At the end of 2000, Tollgrade had record employment of 411, but poor conditions soon forced management to institute cost cutting measures, including the laying off of more than 100 employees. Allison also asked the company's board to cut his salary by 20 percent and to rescind any potential bonus for him for the year. Despite these measures and the gloomy state of telecommunications, Allison considered the downturn to be a temporary setback. In fact, the company began to buy back its stock, which stabilized above $20. As soon as telephone and cable companies began to invest in their infrastructures in order to gain a competitive edge, Tollgrade could be expected to regain its balance. With the rising use of the Internet and the greater demand for high-speed access and the wiring needed to support it, Tollgrade continued to be positioned for substantial long-term growth.

Principal Divisions: Lighthouse; Access Products; DigiTest; Professional Services.

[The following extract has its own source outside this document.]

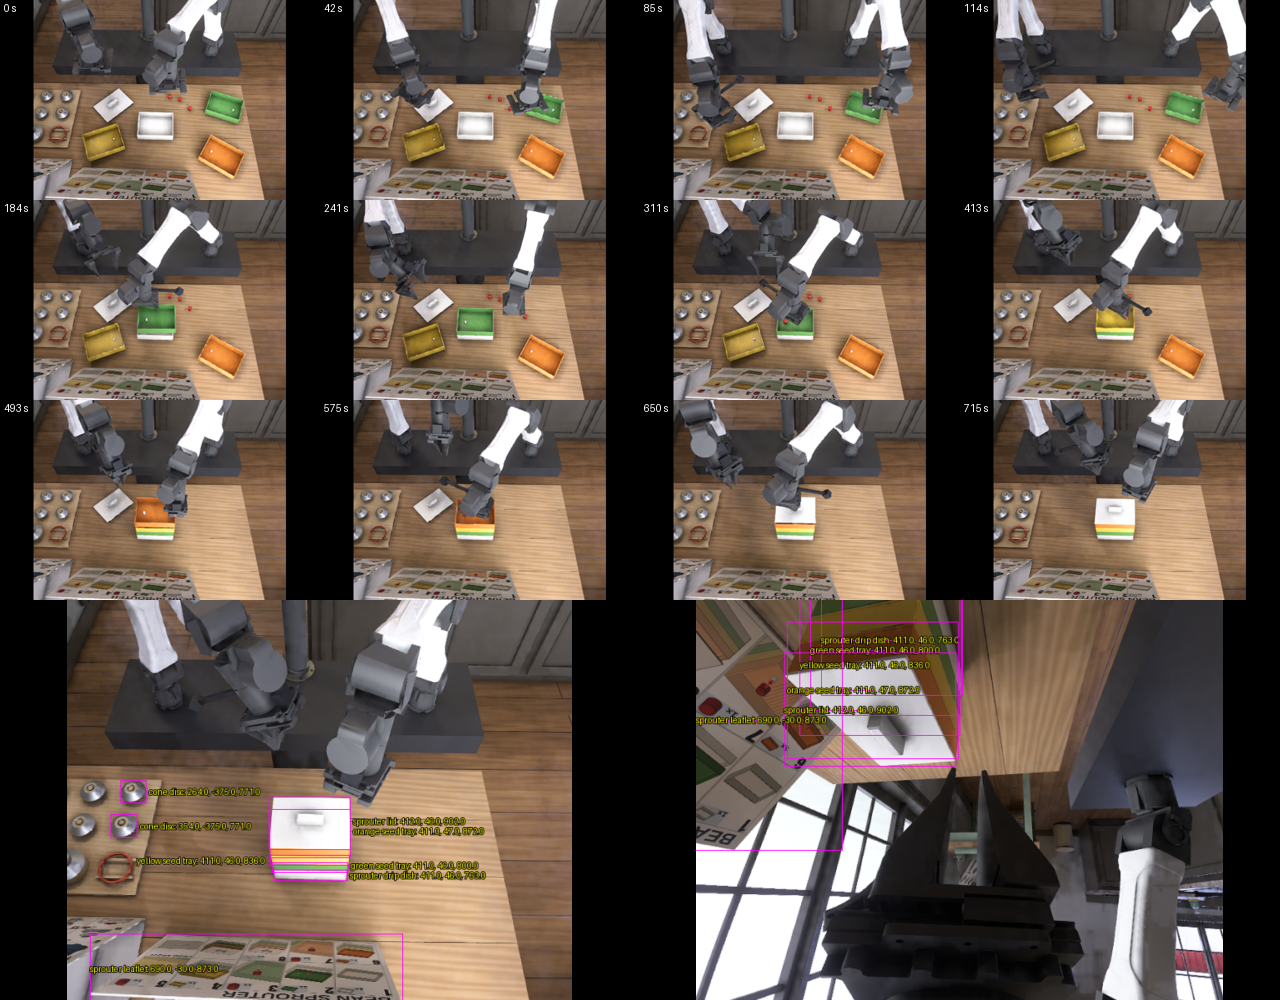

Principal Competitors: Harris Corporation; Spirent plc; Teradyne, Inc.; Turnstone Systems, Inc.

Further Reading:

Bahl, Monish, "TollGrade Communications Inc. (Company Profile)," Pittsburgh Business Times, April 1, 1996, p. 21.
Kovatch, Karen, "As the Telecom Market Expands, So Do Opportunities," Pittsburgh Business Times, February 21, 1997.
Mulqueen, John T., "Telecom Companies Paying a Service Toll," Communications Week, March 10, 1997, p. 80.
Starzynski, Bob, "Cheswick, Pa.-Based Telecommunications Firm Pays Off for Its Investors," Pittsburgh Post-Gazette, June 25, 2000.
------, "Shares of Cheswick, Pa.-Based Telecom Equipment Maker Sink after Gloomy Report," Pittsburgh Post-Gazette, January 26, 2001.
Tascarella, Patty, "Tollgrade Unveils Public Offering," Pittsburgh Business Times, October 23, 1995, p. 1.
Zapinski, Ken, "R. Craig Allison Visionary Telecommunications Chief," Pittsburgh Post-Gazette, April 7, 1998, p. C5.